The components of guilt, duty, and unrequited love, though not universal traits,
do well to maintain the complexity and efficacy of these particular love
triangles.
Joyce’s The Dead and Thomas Hardy’s Jude the Obscure “It’s no problem of
mine but it’s a problem I fight, living a life that I can’t leave behind.
But there’s no sense in telling me, the wisdom of the cruel words that you
speak. But that’s the way that it goes and nobody knows, while everyday my
confusion grows.” --New Order, Bizarre Love Triangle, from Substance, 1987
Most people who have watched a soap opera can recognize that the love triangle
is a crucial element to the plot. In fact, the original radio broadcasted soap
operas seemed to consist almost entirely of love triangles. The love triangle,
for plot purposes, seems to be a popular technique employed to change the
dynamic, add dimension, and generally ‘spice up’ an otherwise stagnant
monogamous relationship. It would make for a pretty dull and quite unpopular
show if such popular daytime soap characters as Luke and Laura or Bo and Hope
had enjoyed a smooth courtship, uncomplicated marriage and then grew old and
gray together without a single conflict. The viewers watched them go through
many conflicts, some of which involved the classic love triangle. Such conflicts
as the love triangle keep the story moving. Common elements of triangles in
today’s soaps consist of lust, greed, jealousy, any of which are
interchangeable with the conflicts resulting from situations involving lovers
coming back from the dead or paternity uncertainties. Yet love triangles,
whether in the soap opera or in the novel, are not all uniformly constructed.

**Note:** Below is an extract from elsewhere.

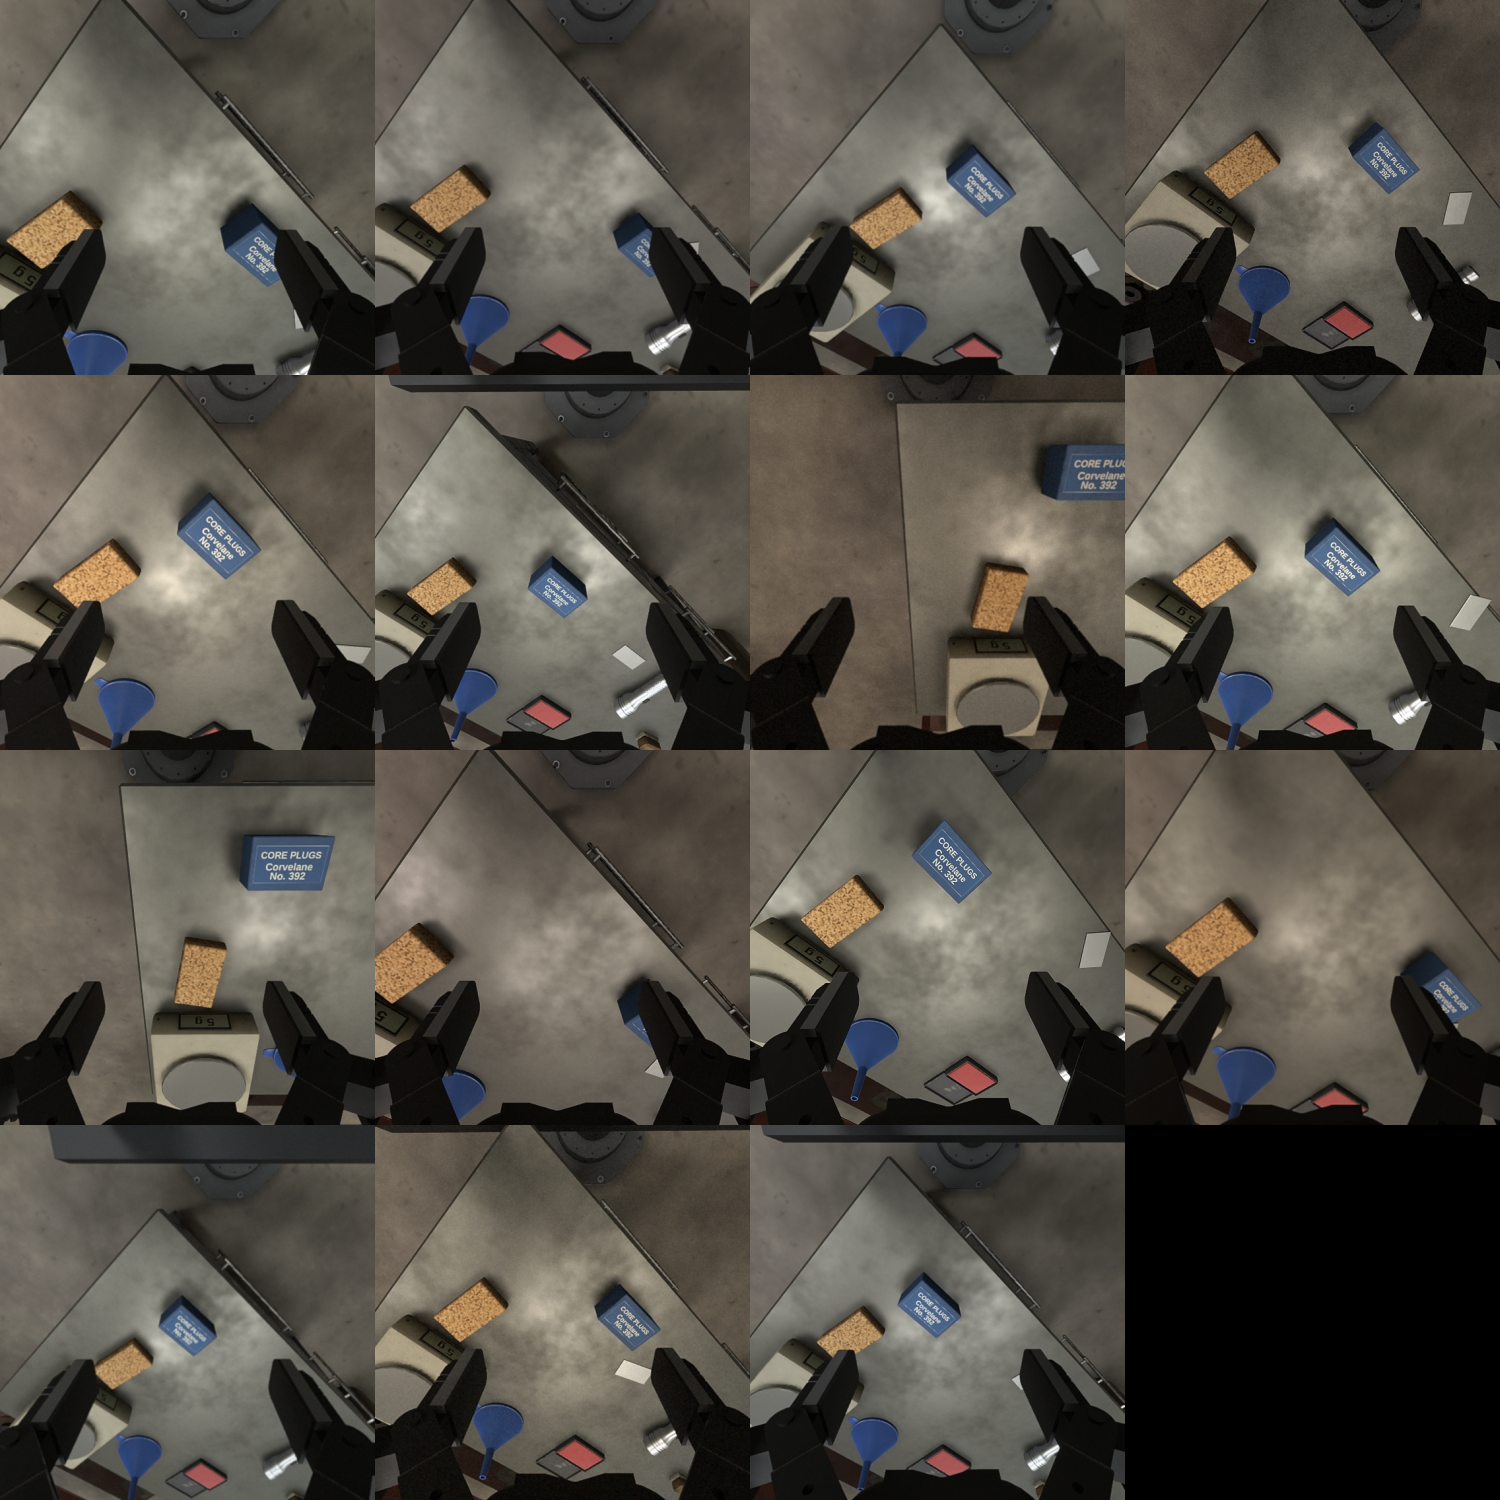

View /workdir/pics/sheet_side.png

James Joyce’s The Dead and Thomas Hardy’s Jude the Obscure, both modernist
novels, each contain love triangles as an integral element of the story. The key
triangles I will focus on are comprised of Michael, Greta and Gabriel, and,
Philotson, Sue, and Jude. Although not absolutely identical, deconstruction
reveals guilt, duty, and unrequited love as essential components to the
construction of both. Besides the most obvious similarity that both triangles
are composed of one woman and two men, guilt also figures prominently. Although
the men of the triangles may have their own guilt-related issues, it seems as
though it is the guilt felt by the women that presents the most conflict. In The
Dead, Greta has to live with the knowledge that it is because of her, although
indirectly, that Michael died. It is likely that because of this guilt that she
pauses on the staircase to listen to The Lass of Aughrim, a song that, as she
tells Gabriel later, reminds her of Michael. At the time, her husband interprets
her expression on the staircase as one of “grace and mystery…as if she were
a symbol of something.”(Joyce 2028). He was correct, except not in the way
that he thought. All the way to the hotel, the lingering memory of that sight of
her incites his passion. However, he experiences a terrible upset as Greta tells
him about the song and what it means to her. This is the critical moment where
Michael, or rather his memory, enters and completes the triangle, although he
may have been there all along without Gabriel’s knowledge. To Gabriel, this
turn of events casts a different light on his entire marriage to Greta as he
“thought of how she who lay beside him had locked in her heart for so many
years that image of her lover’s eyes when he told her that he did not wish to
live”(Joyce 2035). He wonders “how poor a part he, her husband, had played
in her life”(Joyce 2035). Although it is a bit peculiar for one of the members
of this bizarre love triangle to reside beyond the grave, we see here that
Michael plays a significant role, perhaps altering Gabriel and Greta’s
relationship forever, with Greta’s guilt as the instigating factor. As for
Sue, in Jude, her guilt operates on a completely different level, a religious
one. Like Greta, Sue also had a sick man die after braving the elements just to
see her. Yet, unlike The Dead, this event has no great impact on the love
triangle between Jude, Sue and Philotson. This three-cornered romantic disaster,
because of Sue’s return to Philotson, had already reached it’s climax. If
anything, Jude’s death made Sue’s promise never to see him again easier. But
because Jude’s death happens at the end of novel, the reader does not find out
if this adds to or detracts from her guilt. All we are told is that she is
“tired and miserable,” “years and years older,” “quite a staid worn
woman,” and still absolutely repulsed by Philotson (Hardy 431). Sue’s guilt
originates from societal pressures, and then surfaces after the death of the
children. She knows that shacking up with Jude after her divorce from Philotson
is frowned upon, yet she does not share the same morals and values as the
society in which she lived, thus, does not expect any sort of punishment. She
takes the horrifying death of her children as a sign of divine admonishment.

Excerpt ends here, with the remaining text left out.